Bourdain was Big in the Noughties

By Karen

If you have Comcast cable and want a jump on Anthony Bourdain’s No Reservations Season 6, the Panama episode is On Demand. No such luck with Verizon FIOS.

You may remember a debate we had back when No Reservations Hawaii aired. Winnipeg Bob thought Tony’s wife Ottavia was sitting in the background during Tony’s closing monologue after the tourist luau.

I have received confirmation from an unimpeachable source that Bob was right. It was Ottavia, and she was sitting with a crew member. Ottavia-watchers can also see her in the Tuscany episode, and she and her whole family were featured in Sardinia.

And the kudos keep rolling in…

Toronto-based Indigo Books & Music, Inc., compiled a list of 75 books of the past decade that had greatest impact on booklovers, and Kitchen Confidential made the cut.

A panel of leading British food writers also placed KC in the top 10 of the best 40 food books of the decade.

The Buffalo News named Bourdain 2009’s “Visitor of the Year” for filming a segment of his Rust Belt episode there. Poor Zamir didn’t even get honorable mention.

Journal Squared predicts 23 original thinkers who will shape 2010, and Bourdain makes his list at No. 12.

North Carolina Public Radio has posted audio of, I believe, the entire talk Bourdain delivered in Durham, NC, on February 19, 2009, when I drove 6 hours round-trip to hear him speak and meet him. Enjoy!

And since you’ve probably been dying to know (yeah, right) if I ever attempted béarnaise sauce from scratch, the answer is yes.
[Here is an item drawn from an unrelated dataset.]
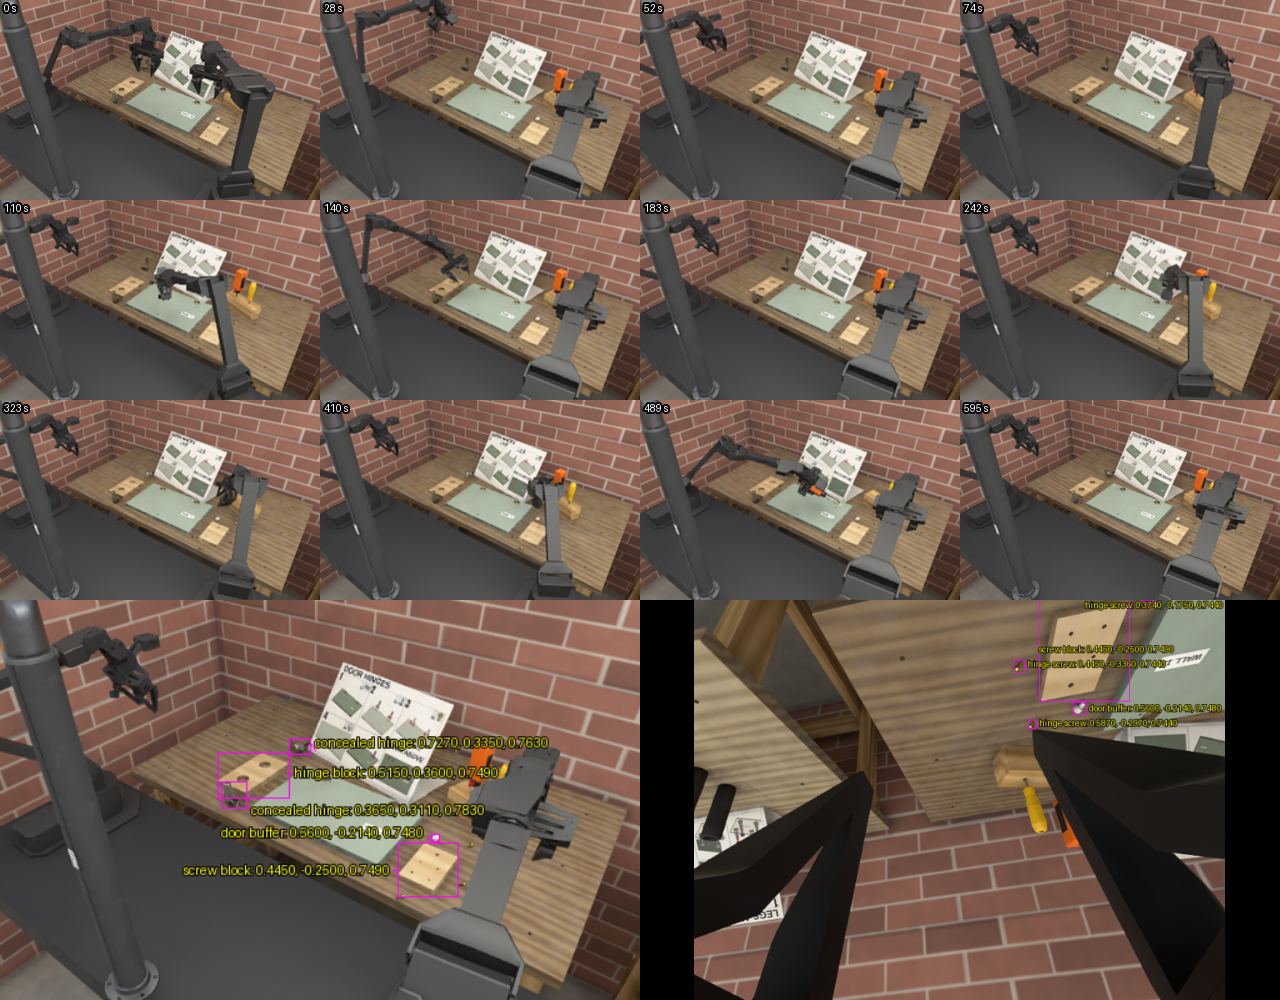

I used the dumbed-down 3-ingredient “Never Fail” recipe and was able to eat it, so it didn’t totally suck. But as Bourdain predicted 10 years ago in his cookbook, I fucked it up. In the time it took George Foreman to cook my rib-eye steak, the béarnaise assumed the consistency of lumpy custard.

But what pissed me off the most was that with only 3 freaking ingredients, I ended up with a sink full of pots, bowls and utensils, and congealed butter EVERYWHERE. Such a big mess for such a little bit of sauce!

But I will try again…

I’ve also got my eye on Bourdain’s cassoulet recipe because Hermione Gingold made it in Gigi and he says anyone who can make good chili (me, me!) can make cassoulet.


20 Responses to Bourdain was Big in the Noughties

  1. Bob says:

    I am not one to say I told you so… But Ahem. 🙂
    I knew I spotted her in the background in the hut, who else would be wearing hair like that but a fasion maven from Italy. 😛

    I totally get your fustration cooking new things, it seems no matter how simple the recipe, every pot and pan in the kitchen is used and total failure is the only result. I am glad that you did end up making an edible sauce though.

    You have been quite quiet on the Bourdain Family of late, does this mean that your officially off the Christmas Card List?? Even if they do have your personal e-mail by now.

  2. catsworking says:

    Bob, when you’re right, I’m man enough to admit it. You have much sharper eyes than I do. When I watched Hawaii again recently (which reminded me of it), even after seeing her up close in person, I still wasn’t sure it was Ottavia.

    My bearnaise wasn’t helped when the whisk took a dive to the floor. I lost precious time rinsing it off. Then when I was spreading the gunk on the steak, I dropped the whole pot because everything was slippery. I’m sure I was just like one of those spazzes Bourdain complains about on that Gordon Ramsay show. The whole scene was something out of a bad sitcom.

    But years ago I became very adept with a wok, with all its tedious chopping and prep, sauces, and quick cooking at very high heat, thanks to a Canadian wok chef named Stephen Yan (no relation to Martin that I know of) and his show, Wok with Yan. Did you ever see him? So I know I can learn.

    Since you brought it up, I’m still on the Bourdain Christmas card list, and they are on mine. We exchanged greetings again, but after the initial shock of that Fed Ex bomb from Tony last year, things are actually normal, so the details aren’t really newsworthy.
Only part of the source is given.